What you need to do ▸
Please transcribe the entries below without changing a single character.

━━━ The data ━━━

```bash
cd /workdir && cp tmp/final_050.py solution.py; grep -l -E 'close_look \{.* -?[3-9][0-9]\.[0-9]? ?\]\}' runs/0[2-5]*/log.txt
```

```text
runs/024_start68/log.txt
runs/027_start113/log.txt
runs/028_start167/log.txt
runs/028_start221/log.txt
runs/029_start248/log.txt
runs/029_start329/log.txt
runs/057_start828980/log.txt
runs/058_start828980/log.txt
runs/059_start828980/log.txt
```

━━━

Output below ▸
```bash
cd /workdir && cp tmp/final_050.py solution.py; grep -l -E 'close_look \{.* -?[3-9][0-9]\.[0-9]? ?\]\}' runs/0[2-5]*/log.txt
```

```text
runs/024_start68/log.txt
runs/027_start113/log.txt
runs/028_start167/log.txt
runs/028_start221/log.txt
runs/029_start248/log.txt
runs/029_start329/log.txt
runs/057_start828980/log.txt
runs/058_start828980/log.txt
runs/059_start828980/log.txt
```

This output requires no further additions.